3. Reproductive Choice: To make something a choice, it has to reasonably something you control. Reproduction, as it stands, is hard to control, despite all the options. The Today sponge, which went of the market temporarily, is available again in the US. Lots of different forms of long term hormonal birth control are available. IUDs are now far safer and better designed. Condoms are cheap and prolific. There is some truly great news on the horizon, however: the male pill. Despite the clamor of men’s magazines and the apparently hilarious joke that men are reckless morons, every guy I’ve talked to would love to be able to take a male pill. Why? Because most of my friends are smart and realize the awful consequences of accidentally getting someone pregnant. The male pill lets men take a much bigger role in pregnancy prevention and ads a huge aspect of redundancy to birth control. And better control means fewer accidental pregnancies, the central goal of both the pro-choice and pro-life movement.

4. Science Knowledge: A common complaint is that porn causes unrealistic attitudes about sex. A common joke is that young boys look at naked natives in National Geographic to get their jollies. Perhaps the undiscussed middle ground – TLC and Discovery Channel shows on human sexuality – could provide a fruitful place of learning. I know a lot of people (myself included) who learned how all the plumbing and hardware worked, while satisfying their curiosity and need for titilation, by watching science shows. Having the birds and the bees narrated to you by David Attenbourough is a glorious thing (it also makes Planet Earth even more erotic). Knowledge is sexy.

5. More Intentional: I posted about “tinkering with libido” some time ago, but it’s really an astonishing idea that bears repeating.
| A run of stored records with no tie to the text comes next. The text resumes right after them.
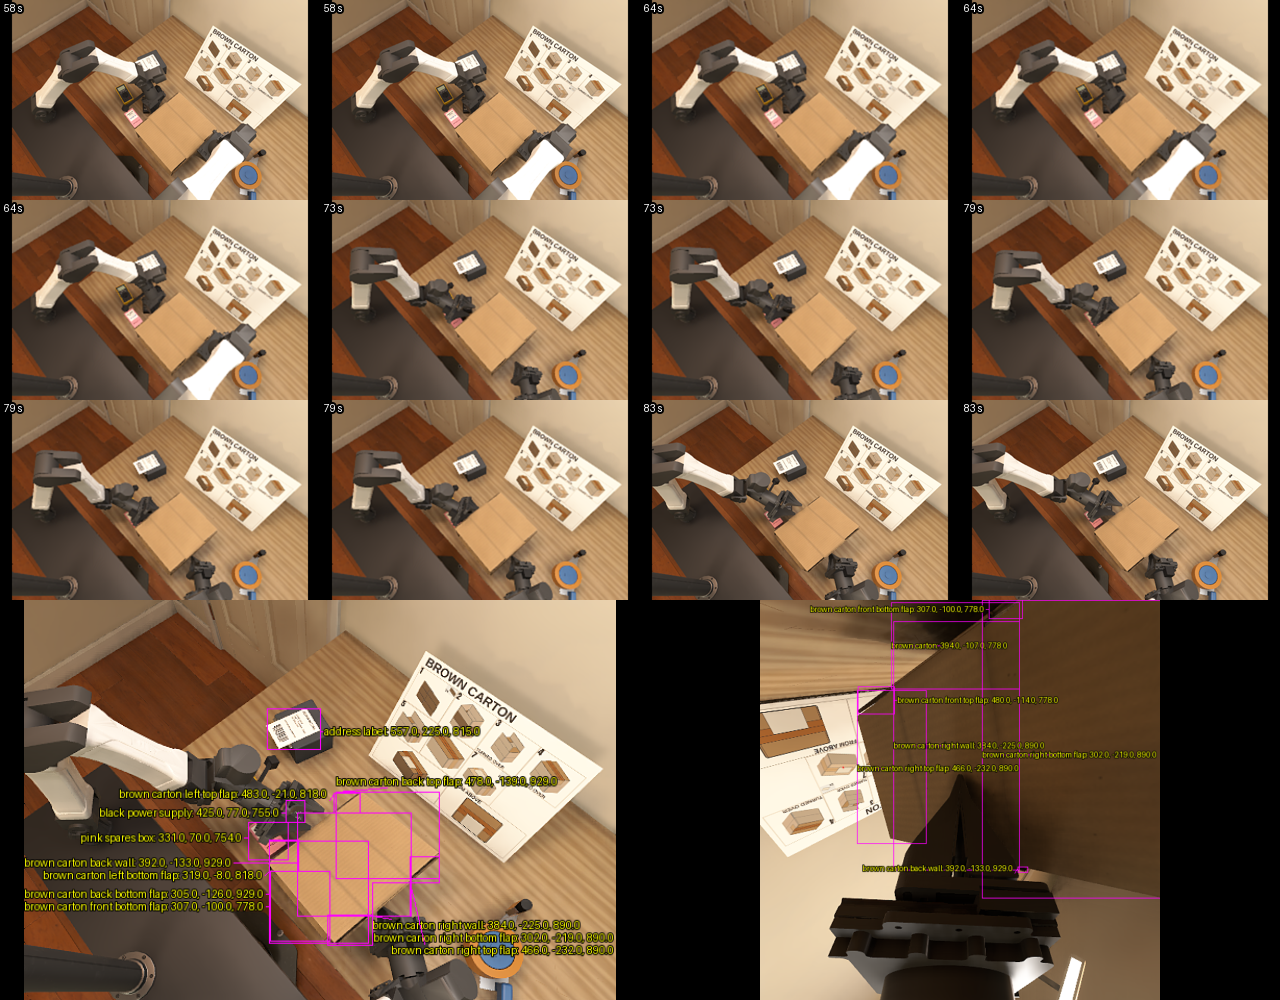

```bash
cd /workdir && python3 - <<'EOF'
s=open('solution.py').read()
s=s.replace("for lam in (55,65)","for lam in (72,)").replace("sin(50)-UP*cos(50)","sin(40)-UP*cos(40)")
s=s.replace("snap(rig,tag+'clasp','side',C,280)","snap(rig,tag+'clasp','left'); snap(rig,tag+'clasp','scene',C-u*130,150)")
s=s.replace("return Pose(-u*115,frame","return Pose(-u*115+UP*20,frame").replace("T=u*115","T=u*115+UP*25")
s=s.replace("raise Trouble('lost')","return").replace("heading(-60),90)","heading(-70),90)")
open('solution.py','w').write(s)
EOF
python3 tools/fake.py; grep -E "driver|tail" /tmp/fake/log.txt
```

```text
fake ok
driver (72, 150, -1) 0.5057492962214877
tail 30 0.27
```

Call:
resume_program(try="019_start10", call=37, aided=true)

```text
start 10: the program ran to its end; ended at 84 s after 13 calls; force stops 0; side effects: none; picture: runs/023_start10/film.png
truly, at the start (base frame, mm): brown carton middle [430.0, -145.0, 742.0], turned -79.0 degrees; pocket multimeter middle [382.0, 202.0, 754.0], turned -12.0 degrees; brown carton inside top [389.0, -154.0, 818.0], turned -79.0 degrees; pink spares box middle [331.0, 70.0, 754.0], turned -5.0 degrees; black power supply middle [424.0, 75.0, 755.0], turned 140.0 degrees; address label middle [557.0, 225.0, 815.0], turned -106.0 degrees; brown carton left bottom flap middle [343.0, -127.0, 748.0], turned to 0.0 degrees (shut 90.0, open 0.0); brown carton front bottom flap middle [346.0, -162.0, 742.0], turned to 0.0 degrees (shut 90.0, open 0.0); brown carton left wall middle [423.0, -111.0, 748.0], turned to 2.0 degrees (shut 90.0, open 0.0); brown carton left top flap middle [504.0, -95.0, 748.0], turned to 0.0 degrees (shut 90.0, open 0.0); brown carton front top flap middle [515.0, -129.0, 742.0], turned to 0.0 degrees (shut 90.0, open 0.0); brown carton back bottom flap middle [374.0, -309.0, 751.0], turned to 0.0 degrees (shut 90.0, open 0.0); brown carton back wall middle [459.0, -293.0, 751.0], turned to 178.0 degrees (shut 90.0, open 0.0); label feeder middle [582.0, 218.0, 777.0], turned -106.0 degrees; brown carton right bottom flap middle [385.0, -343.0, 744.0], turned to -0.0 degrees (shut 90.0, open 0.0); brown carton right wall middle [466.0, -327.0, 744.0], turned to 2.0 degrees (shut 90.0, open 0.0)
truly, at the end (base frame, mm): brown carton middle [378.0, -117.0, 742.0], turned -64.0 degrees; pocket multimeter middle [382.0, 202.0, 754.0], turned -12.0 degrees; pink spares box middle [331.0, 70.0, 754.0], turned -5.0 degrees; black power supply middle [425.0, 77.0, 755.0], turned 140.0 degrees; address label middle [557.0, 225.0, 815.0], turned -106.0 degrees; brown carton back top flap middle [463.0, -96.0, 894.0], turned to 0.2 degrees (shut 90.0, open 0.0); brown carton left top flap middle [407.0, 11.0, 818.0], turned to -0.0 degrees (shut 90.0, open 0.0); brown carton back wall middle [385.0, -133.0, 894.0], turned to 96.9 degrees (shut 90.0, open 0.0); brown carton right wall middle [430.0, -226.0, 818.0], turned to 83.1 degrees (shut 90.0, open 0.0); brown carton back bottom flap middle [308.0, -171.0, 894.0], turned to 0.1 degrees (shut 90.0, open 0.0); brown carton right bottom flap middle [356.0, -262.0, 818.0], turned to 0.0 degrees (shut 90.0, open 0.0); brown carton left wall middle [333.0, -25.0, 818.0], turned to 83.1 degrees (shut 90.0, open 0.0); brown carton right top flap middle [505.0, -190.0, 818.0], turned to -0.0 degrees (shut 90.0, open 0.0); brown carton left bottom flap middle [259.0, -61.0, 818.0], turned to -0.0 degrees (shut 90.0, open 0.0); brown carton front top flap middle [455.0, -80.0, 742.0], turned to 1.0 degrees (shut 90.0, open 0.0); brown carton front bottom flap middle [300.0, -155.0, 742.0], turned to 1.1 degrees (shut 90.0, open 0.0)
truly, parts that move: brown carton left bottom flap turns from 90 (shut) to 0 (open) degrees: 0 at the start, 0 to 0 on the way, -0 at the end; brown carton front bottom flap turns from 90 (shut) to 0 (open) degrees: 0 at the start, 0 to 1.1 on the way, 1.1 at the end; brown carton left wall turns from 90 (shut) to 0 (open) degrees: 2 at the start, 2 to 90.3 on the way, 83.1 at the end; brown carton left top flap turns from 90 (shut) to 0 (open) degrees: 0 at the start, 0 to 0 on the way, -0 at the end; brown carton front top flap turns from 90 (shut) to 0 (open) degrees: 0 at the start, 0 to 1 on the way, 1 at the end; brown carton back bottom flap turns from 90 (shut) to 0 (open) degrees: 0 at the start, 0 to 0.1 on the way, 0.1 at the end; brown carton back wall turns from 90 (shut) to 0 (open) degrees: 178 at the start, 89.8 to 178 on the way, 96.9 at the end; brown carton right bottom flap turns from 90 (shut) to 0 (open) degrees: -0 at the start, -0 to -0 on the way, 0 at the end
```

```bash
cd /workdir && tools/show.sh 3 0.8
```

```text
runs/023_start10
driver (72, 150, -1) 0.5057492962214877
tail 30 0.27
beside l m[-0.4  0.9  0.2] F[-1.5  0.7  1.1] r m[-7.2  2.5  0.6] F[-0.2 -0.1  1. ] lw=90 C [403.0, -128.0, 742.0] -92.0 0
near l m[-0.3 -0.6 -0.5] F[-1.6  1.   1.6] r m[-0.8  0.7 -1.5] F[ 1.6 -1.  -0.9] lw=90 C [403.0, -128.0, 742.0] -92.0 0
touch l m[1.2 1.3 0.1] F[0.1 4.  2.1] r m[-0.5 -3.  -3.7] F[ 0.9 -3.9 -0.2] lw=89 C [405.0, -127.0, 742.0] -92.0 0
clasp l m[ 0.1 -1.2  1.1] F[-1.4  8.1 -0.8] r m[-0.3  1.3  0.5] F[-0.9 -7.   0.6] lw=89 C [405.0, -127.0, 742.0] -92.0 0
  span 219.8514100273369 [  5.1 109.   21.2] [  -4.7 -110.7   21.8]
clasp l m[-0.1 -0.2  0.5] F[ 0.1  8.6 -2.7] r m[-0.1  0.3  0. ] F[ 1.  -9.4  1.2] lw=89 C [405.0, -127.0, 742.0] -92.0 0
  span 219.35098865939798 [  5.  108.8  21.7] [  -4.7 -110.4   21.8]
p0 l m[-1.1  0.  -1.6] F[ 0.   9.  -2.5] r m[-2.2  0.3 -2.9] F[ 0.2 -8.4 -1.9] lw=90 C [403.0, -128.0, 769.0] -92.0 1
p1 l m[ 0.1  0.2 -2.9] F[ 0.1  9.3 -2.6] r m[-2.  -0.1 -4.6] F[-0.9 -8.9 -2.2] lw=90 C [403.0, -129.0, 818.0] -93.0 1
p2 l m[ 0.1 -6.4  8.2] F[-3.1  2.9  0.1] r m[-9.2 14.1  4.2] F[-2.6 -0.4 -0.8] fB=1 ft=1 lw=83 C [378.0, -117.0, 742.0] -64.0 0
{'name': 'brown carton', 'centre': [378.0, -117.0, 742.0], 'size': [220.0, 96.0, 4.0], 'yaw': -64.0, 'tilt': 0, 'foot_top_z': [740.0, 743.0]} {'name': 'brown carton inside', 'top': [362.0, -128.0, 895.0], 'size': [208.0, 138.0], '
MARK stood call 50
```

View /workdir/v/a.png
Presuming well-made, low side-effect drugs, one could actively control one’s libido. Long day at work? Pop a libido suppressor and keep saucy thoughts from distracting you. Finally heading home? Take a libido enhancer and be very excited to see your significant other by the time you come in the front door. As Megan McArdle pointed out in a brave post on pedophilia, there are some sexual desires that are taboo, but still natural and uncontrollable. Schizophrenics, the mentally disabled, severe autistics, and a range of other conditions would be greatly eased by a reduced sex drive. Alternatively, those on anti-depressants or social anxiety drugs often lose sex drive, canceling out one of the major benefits of their medication. Libido control, and many of these drugs are in the works, would do wonders for many.
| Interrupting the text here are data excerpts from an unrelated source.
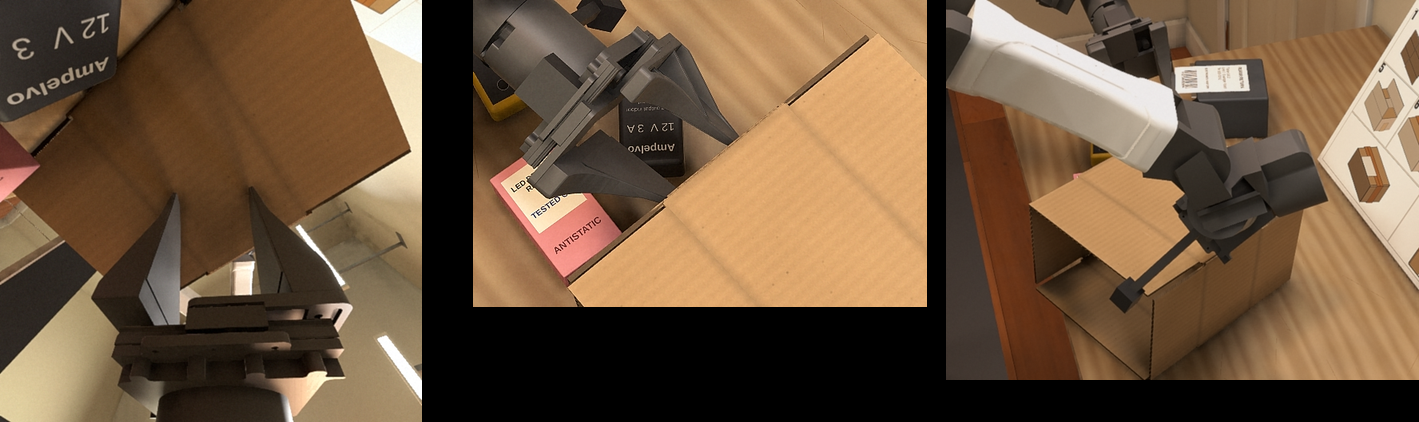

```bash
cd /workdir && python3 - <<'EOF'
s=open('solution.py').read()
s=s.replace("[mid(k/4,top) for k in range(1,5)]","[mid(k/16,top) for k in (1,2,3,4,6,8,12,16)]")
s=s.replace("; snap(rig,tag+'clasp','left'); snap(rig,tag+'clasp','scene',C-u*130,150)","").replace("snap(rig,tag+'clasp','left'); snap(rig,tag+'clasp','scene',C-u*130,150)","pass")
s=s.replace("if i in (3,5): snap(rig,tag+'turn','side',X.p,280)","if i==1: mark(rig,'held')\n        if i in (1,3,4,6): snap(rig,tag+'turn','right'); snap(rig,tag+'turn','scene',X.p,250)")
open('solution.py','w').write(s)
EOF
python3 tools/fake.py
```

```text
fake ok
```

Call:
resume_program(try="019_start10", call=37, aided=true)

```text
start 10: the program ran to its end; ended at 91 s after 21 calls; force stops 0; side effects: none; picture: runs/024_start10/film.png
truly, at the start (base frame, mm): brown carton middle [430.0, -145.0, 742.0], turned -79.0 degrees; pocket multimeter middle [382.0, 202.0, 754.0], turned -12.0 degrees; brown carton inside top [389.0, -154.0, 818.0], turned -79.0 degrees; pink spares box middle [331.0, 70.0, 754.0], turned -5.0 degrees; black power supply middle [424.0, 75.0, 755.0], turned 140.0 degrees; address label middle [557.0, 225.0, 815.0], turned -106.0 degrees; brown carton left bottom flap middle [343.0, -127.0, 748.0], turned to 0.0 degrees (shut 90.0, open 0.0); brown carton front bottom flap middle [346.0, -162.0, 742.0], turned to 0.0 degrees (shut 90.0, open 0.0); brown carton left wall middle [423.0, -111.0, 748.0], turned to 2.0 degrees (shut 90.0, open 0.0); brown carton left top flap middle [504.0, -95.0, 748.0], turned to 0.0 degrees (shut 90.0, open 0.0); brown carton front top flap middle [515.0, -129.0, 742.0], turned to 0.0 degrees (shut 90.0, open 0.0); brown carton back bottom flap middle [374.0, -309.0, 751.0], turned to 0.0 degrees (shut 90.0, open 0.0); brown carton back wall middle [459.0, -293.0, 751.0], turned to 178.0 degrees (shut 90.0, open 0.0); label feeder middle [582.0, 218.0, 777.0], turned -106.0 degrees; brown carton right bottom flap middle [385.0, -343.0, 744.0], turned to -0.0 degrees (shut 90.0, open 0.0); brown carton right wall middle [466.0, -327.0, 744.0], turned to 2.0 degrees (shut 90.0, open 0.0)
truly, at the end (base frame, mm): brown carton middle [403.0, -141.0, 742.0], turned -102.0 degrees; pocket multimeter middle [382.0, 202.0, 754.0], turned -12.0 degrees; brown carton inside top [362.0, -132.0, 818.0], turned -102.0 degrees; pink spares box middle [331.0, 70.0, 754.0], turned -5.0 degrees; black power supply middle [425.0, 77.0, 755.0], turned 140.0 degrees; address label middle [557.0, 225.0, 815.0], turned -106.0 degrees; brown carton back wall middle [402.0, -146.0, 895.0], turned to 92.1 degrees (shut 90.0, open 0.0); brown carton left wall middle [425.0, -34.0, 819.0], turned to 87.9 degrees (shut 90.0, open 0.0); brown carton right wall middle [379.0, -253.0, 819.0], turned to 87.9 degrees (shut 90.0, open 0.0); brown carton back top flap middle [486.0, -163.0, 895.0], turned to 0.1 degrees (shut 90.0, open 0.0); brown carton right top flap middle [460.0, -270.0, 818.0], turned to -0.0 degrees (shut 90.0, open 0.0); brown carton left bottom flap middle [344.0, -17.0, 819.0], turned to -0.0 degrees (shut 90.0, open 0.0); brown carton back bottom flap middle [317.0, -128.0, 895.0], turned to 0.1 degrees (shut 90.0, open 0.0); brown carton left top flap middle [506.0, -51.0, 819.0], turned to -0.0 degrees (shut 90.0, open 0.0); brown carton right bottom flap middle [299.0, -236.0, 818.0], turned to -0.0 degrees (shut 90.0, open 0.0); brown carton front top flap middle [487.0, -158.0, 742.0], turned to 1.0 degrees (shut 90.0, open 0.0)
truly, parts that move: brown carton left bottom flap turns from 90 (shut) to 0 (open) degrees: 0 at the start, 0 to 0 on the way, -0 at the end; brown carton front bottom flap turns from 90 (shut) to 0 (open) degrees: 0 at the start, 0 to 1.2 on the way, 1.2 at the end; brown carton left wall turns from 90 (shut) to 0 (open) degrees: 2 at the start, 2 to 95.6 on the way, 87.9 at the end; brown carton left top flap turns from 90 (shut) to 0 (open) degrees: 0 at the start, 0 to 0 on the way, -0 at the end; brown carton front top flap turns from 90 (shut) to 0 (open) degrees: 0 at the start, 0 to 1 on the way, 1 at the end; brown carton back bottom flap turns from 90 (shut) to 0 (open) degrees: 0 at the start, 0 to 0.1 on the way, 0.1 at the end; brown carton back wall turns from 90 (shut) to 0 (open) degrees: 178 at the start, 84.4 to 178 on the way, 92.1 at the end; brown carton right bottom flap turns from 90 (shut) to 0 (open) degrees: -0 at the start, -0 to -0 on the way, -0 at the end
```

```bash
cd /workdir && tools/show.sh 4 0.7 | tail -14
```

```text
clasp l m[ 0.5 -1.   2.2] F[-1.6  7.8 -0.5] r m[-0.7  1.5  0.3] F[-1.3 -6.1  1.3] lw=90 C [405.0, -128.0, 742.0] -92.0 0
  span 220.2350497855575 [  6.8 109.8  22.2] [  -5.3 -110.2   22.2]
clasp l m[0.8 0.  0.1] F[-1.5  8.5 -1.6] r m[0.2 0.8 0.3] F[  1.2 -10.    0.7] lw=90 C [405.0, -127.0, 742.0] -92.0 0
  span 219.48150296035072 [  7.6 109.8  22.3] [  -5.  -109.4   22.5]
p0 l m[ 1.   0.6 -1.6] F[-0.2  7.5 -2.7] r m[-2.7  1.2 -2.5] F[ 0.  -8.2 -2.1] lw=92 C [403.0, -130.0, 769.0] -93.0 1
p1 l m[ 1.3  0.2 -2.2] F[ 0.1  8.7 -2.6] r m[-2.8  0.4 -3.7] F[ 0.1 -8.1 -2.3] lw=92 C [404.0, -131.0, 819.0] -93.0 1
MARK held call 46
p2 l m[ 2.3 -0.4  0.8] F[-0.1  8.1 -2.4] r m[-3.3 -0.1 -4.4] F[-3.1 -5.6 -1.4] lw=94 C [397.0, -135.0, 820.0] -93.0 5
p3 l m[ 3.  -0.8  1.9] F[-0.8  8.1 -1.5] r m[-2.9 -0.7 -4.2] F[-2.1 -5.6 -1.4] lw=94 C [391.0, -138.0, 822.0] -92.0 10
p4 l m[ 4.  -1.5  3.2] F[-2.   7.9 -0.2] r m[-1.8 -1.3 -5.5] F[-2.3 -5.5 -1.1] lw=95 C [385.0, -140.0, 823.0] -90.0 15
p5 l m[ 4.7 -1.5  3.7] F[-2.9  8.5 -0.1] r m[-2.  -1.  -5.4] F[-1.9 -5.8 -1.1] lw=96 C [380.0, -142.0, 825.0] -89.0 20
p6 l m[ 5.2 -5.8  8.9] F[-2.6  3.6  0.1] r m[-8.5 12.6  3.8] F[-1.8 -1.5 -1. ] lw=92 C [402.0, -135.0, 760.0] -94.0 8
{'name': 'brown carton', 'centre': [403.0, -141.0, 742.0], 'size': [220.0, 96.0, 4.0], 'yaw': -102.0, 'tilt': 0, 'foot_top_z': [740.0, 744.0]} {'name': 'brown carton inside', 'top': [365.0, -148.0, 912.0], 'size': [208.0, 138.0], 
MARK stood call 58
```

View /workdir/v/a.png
These are just a few ideas working with what we have and what we could accomplish in the near future. In the long term, ideas are absolutely mind bending. Synthetic skin could allow a person to amplify nerve endings all over the body, making every sexual experience otherworldly. Anti-aging might radically alter just how long our “hedonistic” youth is while simultaneously letting us have long term monogamous relationships that don’t have to suffer from the libido dampening effect of aging. Telepresence and virtual reality could help make long distance relationships easier and less taxing. Radical but safe and effective body modifications might allow for entirely new forms of sex and sexuality and gender to emerge.
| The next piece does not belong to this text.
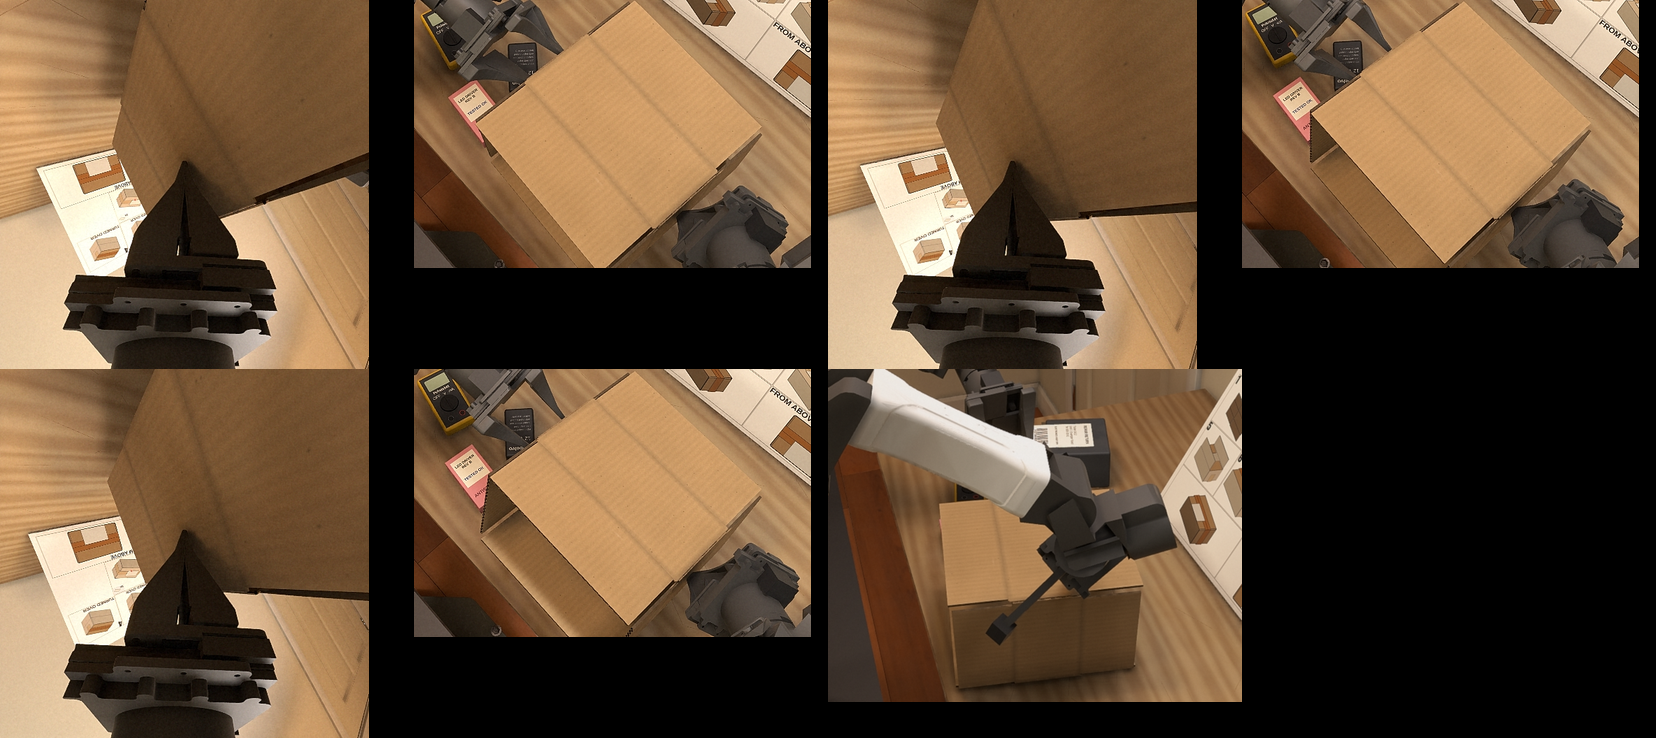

As with everything transhuman, the goal is not to reduce the very things that make us human, like our sexual drive, but to open them to new and exciting possibilities. The goal isn’t to guide sex and sexuality towards some version of perfection, but instead to create orders of magnitude more options, to allow better control and safer conditions. Transhumanism is about diversity and choice, why not bring that to sex? Sex can be mystical and is perhaps ultimately ineffable, but that doesn’t mean we can’t make it better with technology, knowledge, and freedom.